Sunday, April 3, 2016

And what about at the sacristy






Grandmother, when I was so much younger, brought me
To the sacristy. It was my birthday. A man was there.
He was wearing a gown, wearing a smile, and smelled
Of something else. I was supposed to ask for blessing
Only he was able to give, or so said Grandmother.
This was another lifetime ago, of course, although

I still do remember the door. And the wall. The shape
Of what was dark and deeply engraved on sides of pews.
Grandmother smelling of talc and old lipstick,
The old man with his voice thick as torso.
The noviciate I whispered with one night of songs
Who stepped back into the shadows in fear when told.

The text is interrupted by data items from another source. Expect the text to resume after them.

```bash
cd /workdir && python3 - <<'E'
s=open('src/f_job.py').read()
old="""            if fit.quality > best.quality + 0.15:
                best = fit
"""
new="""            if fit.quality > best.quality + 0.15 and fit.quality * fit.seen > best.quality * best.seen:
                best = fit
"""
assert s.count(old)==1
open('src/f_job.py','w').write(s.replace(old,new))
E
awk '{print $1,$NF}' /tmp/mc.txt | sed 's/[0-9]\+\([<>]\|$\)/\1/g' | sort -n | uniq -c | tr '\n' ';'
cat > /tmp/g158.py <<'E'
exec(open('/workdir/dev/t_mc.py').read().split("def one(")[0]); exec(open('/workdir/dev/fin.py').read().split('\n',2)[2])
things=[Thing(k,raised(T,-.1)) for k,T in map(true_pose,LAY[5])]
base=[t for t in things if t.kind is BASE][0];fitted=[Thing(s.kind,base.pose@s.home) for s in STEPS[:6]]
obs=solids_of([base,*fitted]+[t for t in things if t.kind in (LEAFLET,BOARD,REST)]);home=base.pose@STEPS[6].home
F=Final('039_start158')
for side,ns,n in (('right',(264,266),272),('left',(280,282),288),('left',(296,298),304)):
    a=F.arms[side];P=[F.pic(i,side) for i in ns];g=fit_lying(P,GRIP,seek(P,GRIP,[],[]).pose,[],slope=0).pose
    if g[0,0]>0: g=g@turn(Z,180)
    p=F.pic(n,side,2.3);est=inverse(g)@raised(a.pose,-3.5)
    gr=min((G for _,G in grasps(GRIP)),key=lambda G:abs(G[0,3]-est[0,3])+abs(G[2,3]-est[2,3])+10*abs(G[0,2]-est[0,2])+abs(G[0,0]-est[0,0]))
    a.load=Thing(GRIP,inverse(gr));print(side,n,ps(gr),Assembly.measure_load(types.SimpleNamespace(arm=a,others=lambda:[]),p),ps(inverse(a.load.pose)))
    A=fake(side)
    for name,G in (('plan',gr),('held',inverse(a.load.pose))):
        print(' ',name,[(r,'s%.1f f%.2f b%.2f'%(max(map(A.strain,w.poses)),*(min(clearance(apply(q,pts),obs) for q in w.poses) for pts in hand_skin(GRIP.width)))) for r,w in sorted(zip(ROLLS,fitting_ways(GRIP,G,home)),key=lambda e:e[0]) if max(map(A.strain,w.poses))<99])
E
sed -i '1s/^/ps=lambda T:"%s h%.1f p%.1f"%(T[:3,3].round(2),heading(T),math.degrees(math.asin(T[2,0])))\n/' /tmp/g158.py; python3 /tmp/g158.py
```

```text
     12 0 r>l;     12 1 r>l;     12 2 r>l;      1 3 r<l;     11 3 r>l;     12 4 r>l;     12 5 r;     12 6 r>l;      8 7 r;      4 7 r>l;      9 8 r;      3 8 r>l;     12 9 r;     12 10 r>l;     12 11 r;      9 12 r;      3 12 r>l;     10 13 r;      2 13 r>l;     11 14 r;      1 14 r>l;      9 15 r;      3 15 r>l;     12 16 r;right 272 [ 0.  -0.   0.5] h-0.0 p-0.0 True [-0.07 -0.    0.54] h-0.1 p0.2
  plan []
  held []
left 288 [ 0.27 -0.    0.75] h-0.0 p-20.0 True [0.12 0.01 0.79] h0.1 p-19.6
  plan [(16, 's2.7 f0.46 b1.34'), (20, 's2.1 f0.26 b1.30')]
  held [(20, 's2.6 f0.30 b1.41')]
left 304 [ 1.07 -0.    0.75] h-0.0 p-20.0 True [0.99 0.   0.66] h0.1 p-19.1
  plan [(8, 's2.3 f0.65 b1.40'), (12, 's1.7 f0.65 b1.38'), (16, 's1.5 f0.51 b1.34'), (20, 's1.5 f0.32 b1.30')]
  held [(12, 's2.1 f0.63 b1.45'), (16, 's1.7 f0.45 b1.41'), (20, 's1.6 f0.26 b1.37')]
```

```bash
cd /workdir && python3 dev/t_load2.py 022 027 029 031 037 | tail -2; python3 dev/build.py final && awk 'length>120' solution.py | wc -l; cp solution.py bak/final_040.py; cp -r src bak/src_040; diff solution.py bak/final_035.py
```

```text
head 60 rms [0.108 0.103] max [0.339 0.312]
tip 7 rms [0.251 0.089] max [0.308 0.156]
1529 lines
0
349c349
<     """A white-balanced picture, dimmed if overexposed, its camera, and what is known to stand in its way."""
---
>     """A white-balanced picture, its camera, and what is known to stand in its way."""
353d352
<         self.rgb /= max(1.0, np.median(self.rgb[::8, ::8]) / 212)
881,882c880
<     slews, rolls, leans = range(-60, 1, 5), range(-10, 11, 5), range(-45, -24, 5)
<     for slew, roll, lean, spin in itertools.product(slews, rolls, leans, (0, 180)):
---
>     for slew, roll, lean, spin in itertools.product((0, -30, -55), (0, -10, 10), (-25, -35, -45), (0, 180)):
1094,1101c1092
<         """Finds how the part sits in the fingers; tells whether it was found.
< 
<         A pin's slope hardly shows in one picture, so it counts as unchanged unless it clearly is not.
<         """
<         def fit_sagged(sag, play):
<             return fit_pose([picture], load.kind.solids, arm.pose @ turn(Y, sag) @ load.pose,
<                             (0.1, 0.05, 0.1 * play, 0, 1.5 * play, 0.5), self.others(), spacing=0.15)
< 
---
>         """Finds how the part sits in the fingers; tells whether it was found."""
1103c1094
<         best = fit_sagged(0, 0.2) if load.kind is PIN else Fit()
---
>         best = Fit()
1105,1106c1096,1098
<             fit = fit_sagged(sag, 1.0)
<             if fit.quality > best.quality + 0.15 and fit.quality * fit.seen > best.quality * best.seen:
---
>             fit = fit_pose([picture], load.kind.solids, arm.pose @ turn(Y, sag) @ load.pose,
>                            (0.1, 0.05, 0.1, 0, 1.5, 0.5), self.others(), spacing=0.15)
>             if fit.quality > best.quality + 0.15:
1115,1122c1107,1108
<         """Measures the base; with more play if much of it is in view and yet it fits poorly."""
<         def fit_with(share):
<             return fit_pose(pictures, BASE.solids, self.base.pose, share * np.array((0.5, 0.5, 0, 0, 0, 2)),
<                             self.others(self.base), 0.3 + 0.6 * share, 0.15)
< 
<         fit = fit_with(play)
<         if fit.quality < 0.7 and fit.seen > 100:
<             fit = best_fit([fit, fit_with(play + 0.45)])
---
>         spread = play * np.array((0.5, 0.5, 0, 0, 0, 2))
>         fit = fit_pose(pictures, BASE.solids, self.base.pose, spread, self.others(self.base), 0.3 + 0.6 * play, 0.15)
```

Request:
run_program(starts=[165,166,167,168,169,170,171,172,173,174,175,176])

The bible has long been unread. The child on afternoons
Reading verses long gone. Still, these days I continue 
To refer what it is: poetry: the word turning flesh.
The old man who was called Father was a stranger.
Grandmother has stories I will never come to know.
I heard a bell outside the sacristy

And with the door I had come into behind me, the man
Turned his back towards a blind corner in the room
And disappeared. There is always another door.
















Tuesday, March 1, 2016

Some days there is the heat






undeniable, seeping its way
into skin and deeper still
through the eyes to be 

itself: a drum throbbing 
in the middle of temples
and behind brows

making everything else too
bright, too humid, too
loud--the temper too short.

Some nights there is the heat
undeniable, seeping its way
past reason and deeper still

into body that throbs into
becoming an animal heaving
groping, finding a latch

in the darkness for release.










Friday, February 12, 2016

a very long wait







I think it is not fear of death itself as much as
Fear of dying; death is a given, the psyche
Attuned to it since time beyond memory: all 

Archetypes of travel (companions, fellow solo
sojourners, boats, terminals, stop-overs...) 
Everyday, departures are what have come to be 

known like the pace of one's own breathing--
But who can tell of true arrivals?
Everyone has ideas, some more convincing

Than others; what may be more fearful is 
Living: that very long wait, so long 
We become desperate lovers of life itself.














  

Wednesday, February 10, 2016

2300





Twenty three hundred and there is a random line in mind.
An image lingered from the last story read, an Atwood;
the story, party autobiographical.
At the corner of my eye, a house lizard looks about.
You can almost see through its new skin.
There are no stars tonight; the sky is threatening rain.
I want to tell you about stray dogs daily seen
but it not going to be a happy story.
What can be told happily about? Happily being a word
that skips and hops like a child
singing a newly learned song or meeting a new friend
who has agreed to exchange marbles with a bubble gum
the kind that leaves a tint on your teeth.
When did you learn to whistle?
I learned to move my ears when I was nine or ten or
eleven or twelve; who can remember exactly when?
Summers melt themselves together; you and I once
ran light footed on the wind itself.
The ears can still move to this day;
a trick to fascinate any child with.
One of these days I think I will find myself
telling why I have stayed away from church
even though god must still be out there.
No one asked "Can a poem really change a world?" Answer is
no
but they are written anyway because the lines are there.
Lines like boundaries of what lies on either sides.
The day is unfinished, but has ended.